NOBLETON, Ont. – The many anticipated climate change plan in Ontario is committed to meeting the Paris Agreement targets by 2030 through a range of measures that include setting up a fund to stimulate private investment in clean technologies and setting performance standards on large leakers.
An Introductory Conservative government scheme, which was announced by the Minister for Environment, Rod Phillips on Thursday, will see the province spend $ 400 million over four years on the Carbon Ontario Trust funded by taxpayers to partner the private sector on green technologies
It will also consult with industry members to develop performance standards for large emitters.
"It's a plan that makes a clean break of the current situation, and it's a scheme that balances the health environment and a healthy economy," said Phillips. "Our scheme will encourage individuals, families and businesses to take more ownership of a shared environment as we work towards shared objectives."
Phillips emphasized that the scheme – which does not replace the previous Liberal system cap-and-trade system – sets a price on carbon.
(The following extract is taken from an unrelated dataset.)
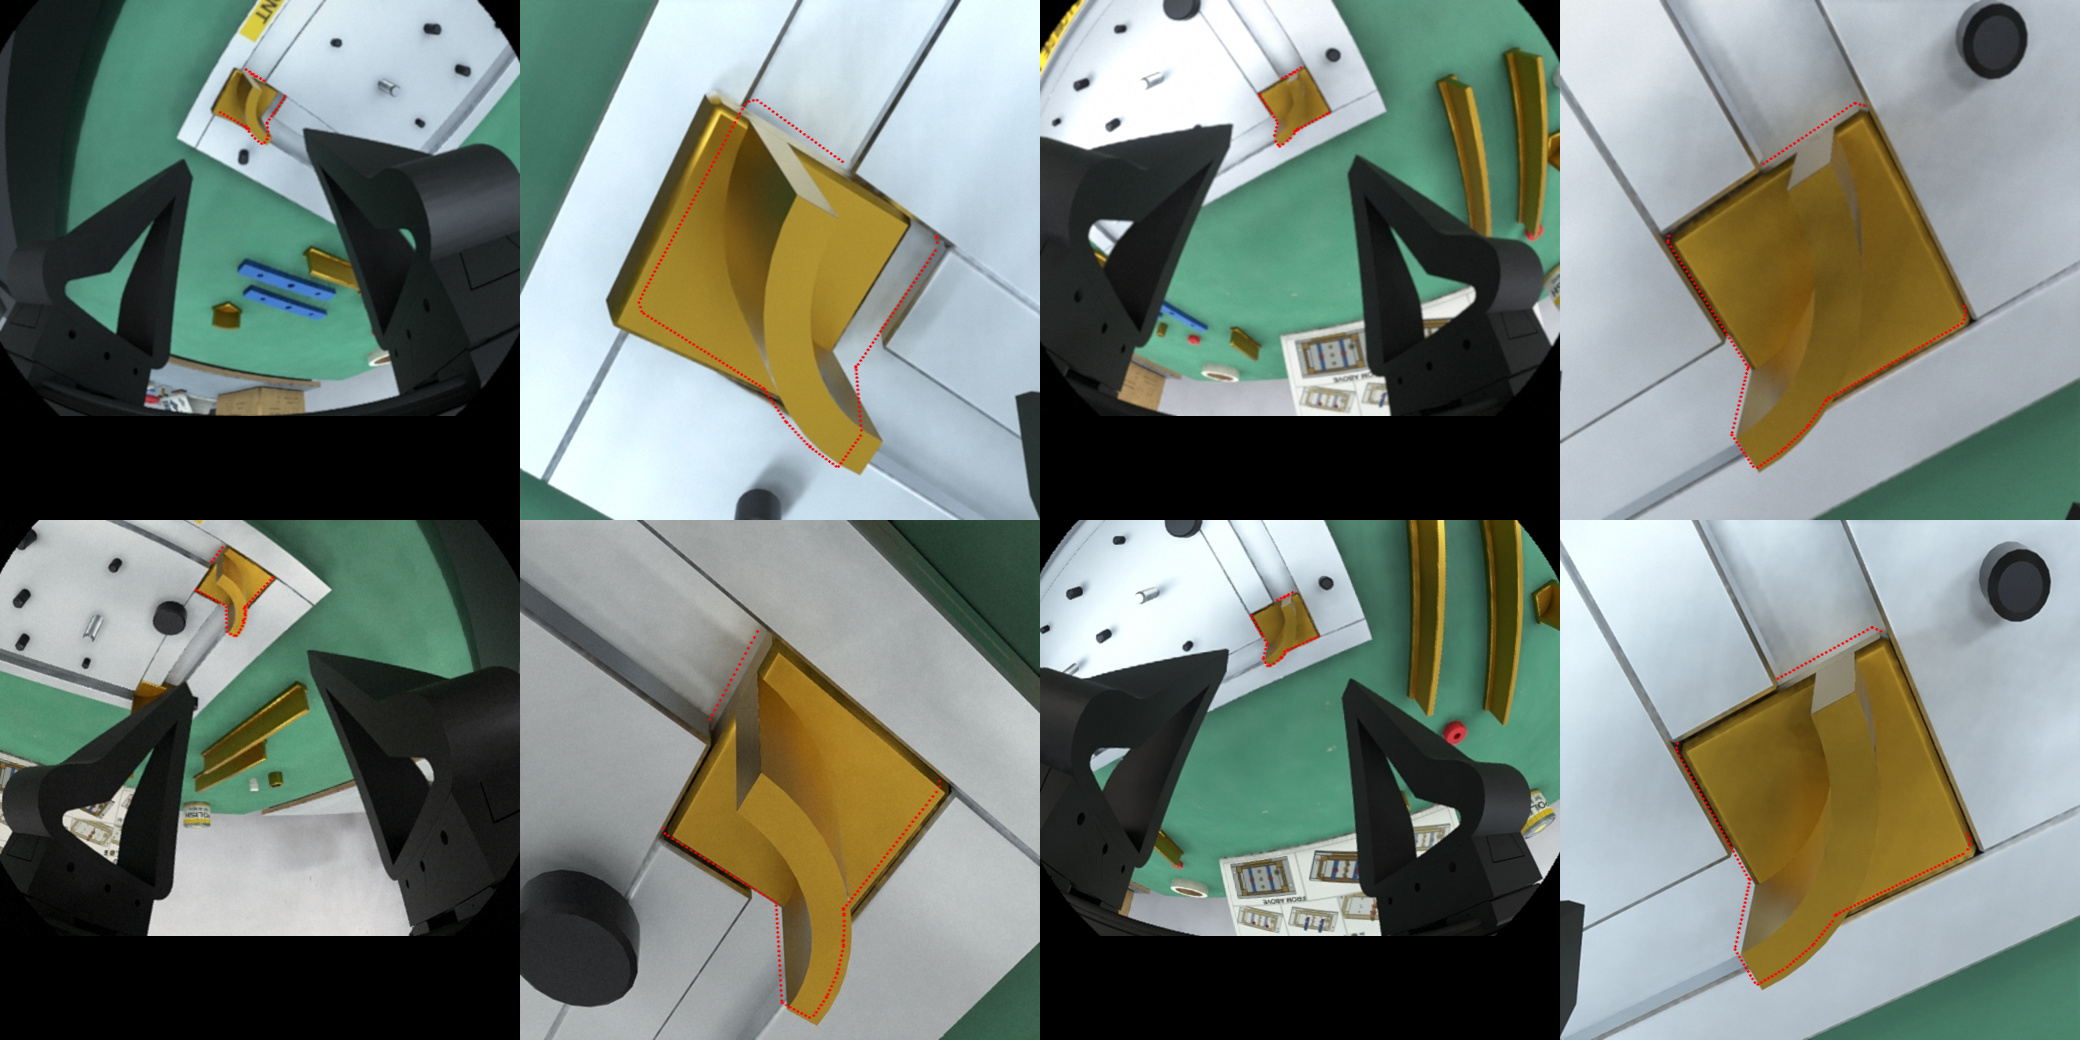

The Tories repeatedly said during the spring election campaign that a carbon pricing system, which is a federal requirement, makes life unforgettable for families.
The Ontario Carbon Trust will include an inverse $ 50 million auction that encourages businesses to apply for government contracts awarded based on the lowest tonnage of greenhouse gas emissions.
It's a plan that makes a clean break of the current situation, and it's a plan that balances the health and healthy economy environment
The Carbon Trust appears to be a model similar to the Australian Emission Reduction Fund to tackle climate change. That system provides taxpayers funded incentives for businesses, farmers and landholders to adopt environmentally friendly habits and practices, but critics say that it has allow emission to rise.
The climate plan will also set up an independent board to work with the private sector to identify projects that will reduce emissions.
The province also intends to encourage increased use of electric vehicles, compressed natural gas in a truck and higher levels of ethanol in gasoline.
It will also carry out an assessment of the effects of climate change on Ontario.
Under the Paris Agreement, targets were set to reduce emissions by 30 per cent under 2005 levels by 2030. For Ontario, this would result in a reduction in emissions of 161 megatonnes to 143 megatonnes by 2030.
Phillips said Ontario was eight percent away from that meeting.
"The plan that we presented today is a sensible, achievable way to do that," he said.
The Paris Agreement is committed to keeping the increase in global average temperatures to below 2 degrees Celcius.